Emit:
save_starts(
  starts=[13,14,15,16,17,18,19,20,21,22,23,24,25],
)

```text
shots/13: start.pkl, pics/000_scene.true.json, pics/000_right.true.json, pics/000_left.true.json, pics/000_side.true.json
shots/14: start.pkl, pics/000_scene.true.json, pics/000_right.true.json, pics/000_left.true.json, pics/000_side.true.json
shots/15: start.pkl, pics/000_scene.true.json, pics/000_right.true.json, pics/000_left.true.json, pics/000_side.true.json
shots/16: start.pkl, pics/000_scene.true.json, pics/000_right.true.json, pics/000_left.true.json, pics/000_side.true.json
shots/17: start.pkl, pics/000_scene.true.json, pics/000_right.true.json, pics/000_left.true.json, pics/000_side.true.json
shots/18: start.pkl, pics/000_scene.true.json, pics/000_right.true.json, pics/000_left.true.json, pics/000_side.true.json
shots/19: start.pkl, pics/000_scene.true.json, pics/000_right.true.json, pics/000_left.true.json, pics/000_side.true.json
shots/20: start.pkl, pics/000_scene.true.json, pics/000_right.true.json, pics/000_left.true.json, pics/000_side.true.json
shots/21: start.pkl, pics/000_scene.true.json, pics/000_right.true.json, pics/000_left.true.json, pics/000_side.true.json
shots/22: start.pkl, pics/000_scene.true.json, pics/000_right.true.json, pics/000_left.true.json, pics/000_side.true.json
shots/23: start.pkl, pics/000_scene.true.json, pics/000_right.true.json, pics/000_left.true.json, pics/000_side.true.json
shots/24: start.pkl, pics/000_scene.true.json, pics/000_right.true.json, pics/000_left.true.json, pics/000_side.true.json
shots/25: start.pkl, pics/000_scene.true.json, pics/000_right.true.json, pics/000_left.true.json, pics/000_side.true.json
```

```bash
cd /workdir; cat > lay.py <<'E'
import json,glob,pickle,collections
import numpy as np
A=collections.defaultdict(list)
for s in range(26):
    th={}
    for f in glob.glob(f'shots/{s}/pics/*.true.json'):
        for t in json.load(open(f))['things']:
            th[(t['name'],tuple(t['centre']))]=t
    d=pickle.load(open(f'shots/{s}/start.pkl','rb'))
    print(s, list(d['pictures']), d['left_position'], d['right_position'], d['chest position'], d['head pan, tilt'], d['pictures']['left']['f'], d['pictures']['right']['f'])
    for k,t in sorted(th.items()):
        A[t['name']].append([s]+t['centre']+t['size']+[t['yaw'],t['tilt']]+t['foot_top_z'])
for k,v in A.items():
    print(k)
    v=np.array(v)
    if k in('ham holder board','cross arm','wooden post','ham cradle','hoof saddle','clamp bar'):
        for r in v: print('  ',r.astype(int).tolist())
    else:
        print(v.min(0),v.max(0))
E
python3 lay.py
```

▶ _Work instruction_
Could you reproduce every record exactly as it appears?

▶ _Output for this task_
Emit:
save_starts(
  starts=[13,14,15,16,17,18,19,20,21,22,23,24,25],
)

```text
shots/13: start.pkl, pics/000_scene.true.json, pics/000_right.true.json, pics/000_left.true.json, pics/000_side.true.json
shots/14: start.pkl, pics/000_scene.true.json, pics/000_right.true.json, pics/000_left.true.json, pics/000_side.true.json
shots/15: start.pkl, pics/000_scene.true.json, pics/000_right.true.json, pics/000_left.true.json, pics/000_side.true.json
shots/16: start.pkl, pics/000_scene.true.json, pics/000_right.true.json, pics/000_left.true.json, pics/000_side.true.json
shots/17: start.pkl, pics/000_scene.true.json, pics/000_right.true.json, pics/000_left.true.json, pics/000_side.true.json
shots/18: start.pkl, pics/000_scene.true.json, pics/000_right.true.json, pics/000_left.true.json, pics/000_side.true.json
shots/19: start.pkl, pics/000_scene.true.json, pics/000_right.true.json, pics/000_left.true.json, pics/000_side.true.json
shots/20: start.pkl, pics/000_scene.true.json, pics/000_right.true.json, pics/000_left.true.json, pics/000_side.true.json
shots/21: start.pkl, pics/000_scene.true.json, pics/000_right.true.json, pics/000_left.true.json, pics/000_side.true.json
shots/22: start.pkl, pics/000_scene.true.json, pics/000_right.true.json, pics/000_left.true.json, pics/000_side.true.json
shots/23: start.pkl, pics/000_scene.true.json, pics/000_right.true.json, pics/000_left.true.json, pics/000_side.true.json
shots/24: start.pkl, pics/000_scene.true.json, pics/000_right.true.json, pics/000_left.true.json, pics/000_side.true.json
shots/25: start.pkl, pics/000_scene.true.json, pics/000_right.true.json, pics/000_left.true.json, pics/000_side.true.json
```

```bash
cd /workdir; cat > lay.py <<'E'
import json,glob,pickle,collections
import numpy as np
A=collections.defaultdict(list)
for s in range(26):
    th={}
    for f in glob.glob(f'shots/{s}/pics/*.true.json'):
        for t in json.load(open(f))['things']:
            th[(t['name'],tuple(t['centre']))]=t
    d=pickle.load(open(f'shots/{s}/start.pkl','rb'))
    print(s, list(d['pictures']), d['left_position'], d['right_position'], d['chest position'], d['head pan, tilt'], d['pictures']['left']['f'], d['pictures']['right']['f'])
    for k,t in sorted(th.items()):
        A[t['name']].append([s]+t['centre']+t['size']+[t['yaw'],t['tilt']]+t['foot_top_z'])
for k,v in A.items():
    print(k)
    v=np.array(v)
    if k in('ham holder board','cross arm','wooden post','ham cradle','hoof saddle','clamp bar'):
        for r in v: print('  ',r.astype(int).tolist())
    else:
        print(v.min(0),v.max(0))
E
python3 lay.py
```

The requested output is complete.